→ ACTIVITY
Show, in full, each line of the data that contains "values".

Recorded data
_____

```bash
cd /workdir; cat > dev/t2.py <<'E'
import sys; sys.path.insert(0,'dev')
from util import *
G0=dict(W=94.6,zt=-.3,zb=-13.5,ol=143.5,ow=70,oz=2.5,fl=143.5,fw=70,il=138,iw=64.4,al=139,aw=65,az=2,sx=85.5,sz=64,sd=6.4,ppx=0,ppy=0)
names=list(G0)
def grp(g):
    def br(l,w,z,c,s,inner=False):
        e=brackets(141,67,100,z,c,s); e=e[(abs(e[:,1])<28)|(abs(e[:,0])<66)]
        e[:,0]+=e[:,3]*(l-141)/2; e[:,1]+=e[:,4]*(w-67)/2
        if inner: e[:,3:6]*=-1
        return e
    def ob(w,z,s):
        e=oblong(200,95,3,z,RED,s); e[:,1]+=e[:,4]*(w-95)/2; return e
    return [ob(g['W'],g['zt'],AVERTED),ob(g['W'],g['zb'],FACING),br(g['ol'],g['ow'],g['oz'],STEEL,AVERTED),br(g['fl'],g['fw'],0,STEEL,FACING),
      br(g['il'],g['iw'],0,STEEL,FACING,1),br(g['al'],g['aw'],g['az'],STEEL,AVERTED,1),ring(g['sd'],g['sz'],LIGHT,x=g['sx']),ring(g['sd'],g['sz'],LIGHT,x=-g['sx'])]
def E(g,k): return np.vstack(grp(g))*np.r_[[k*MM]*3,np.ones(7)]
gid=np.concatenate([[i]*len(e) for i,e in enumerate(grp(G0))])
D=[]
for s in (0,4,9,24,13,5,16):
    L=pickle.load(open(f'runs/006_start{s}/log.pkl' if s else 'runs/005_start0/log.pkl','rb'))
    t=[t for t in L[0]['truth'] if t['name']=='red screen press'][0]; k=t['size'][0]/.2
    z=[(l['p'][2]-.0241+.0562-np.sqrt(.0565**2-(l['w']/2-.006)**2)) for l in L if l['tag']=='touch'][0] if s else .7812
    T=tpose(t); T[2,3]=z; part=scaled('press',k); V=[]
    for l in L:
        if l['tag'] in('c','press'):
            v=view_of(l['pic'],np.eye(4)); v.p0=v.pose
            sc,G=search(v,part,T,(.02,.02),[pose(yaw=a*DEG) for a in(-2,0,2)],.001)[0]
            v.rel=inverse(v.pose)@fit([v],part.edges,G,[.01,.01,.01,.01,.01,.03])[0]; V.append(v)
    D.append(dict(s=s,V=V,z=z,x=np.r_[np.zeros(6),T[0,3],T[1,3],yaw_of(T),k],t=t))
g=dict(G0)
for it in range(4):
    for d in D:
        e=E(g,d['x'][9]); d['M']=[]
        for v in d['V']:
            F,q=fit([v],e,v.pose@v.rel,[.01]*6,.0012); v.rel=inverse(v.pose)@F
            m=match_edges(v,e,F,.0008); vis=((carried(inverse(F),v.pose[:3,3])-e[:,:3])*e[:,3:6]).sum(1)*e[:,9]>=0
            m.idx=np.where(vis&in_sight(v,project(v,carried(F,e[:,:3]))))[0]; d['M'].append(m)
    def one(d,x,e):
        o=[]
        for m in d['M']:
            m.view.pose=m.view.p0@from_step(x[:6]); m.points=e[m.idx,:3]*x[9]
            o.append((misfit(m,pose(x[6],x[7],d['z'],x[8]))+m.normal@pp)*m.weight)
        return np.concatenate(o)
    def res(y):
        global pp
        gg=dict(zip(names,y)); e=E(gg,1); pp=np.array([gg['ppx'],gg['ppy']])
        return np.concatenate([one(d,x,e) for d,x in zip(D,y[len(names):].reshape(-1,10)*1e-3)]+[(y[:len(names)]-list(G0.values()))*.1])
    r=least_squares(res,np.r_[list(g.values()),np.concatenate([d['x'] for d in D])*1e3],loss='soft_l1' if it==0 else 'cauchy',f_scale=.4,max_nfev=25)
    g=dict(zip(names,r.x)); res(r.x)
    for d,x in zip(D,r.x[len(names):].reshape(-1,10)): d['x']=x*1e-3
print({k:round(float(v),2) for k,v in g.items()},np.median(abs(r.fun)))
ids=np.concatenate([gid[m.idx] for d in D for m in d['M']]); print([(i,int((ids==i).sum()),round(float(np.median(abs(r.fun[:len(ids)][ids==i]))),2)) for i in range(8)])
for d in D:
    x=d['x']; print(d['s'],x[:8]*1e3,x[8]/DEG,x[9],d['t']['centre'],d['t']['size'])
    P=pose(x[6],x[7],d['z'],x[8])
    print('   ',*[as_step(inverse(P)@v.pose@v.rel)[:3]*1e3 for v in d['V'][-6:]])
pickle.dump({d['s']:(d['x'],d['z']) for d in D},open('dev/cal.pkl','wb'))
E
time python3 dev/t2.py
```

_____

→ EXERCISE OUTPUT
        return np.concatenate([one(d,x,e) for d,x in zip(D,y[len(names):].reshape(-1,10)*1e-3)]+[(y[:len(names)]-list(G0.values()))*.1])
    r=least_squares(res,np.r_[list(g.values()),np.concatenate([d['x'] for d in D])*1e3],loss='soft_l1' if it==0 else 'cauchy',f_scale=.4,max_nfev=25)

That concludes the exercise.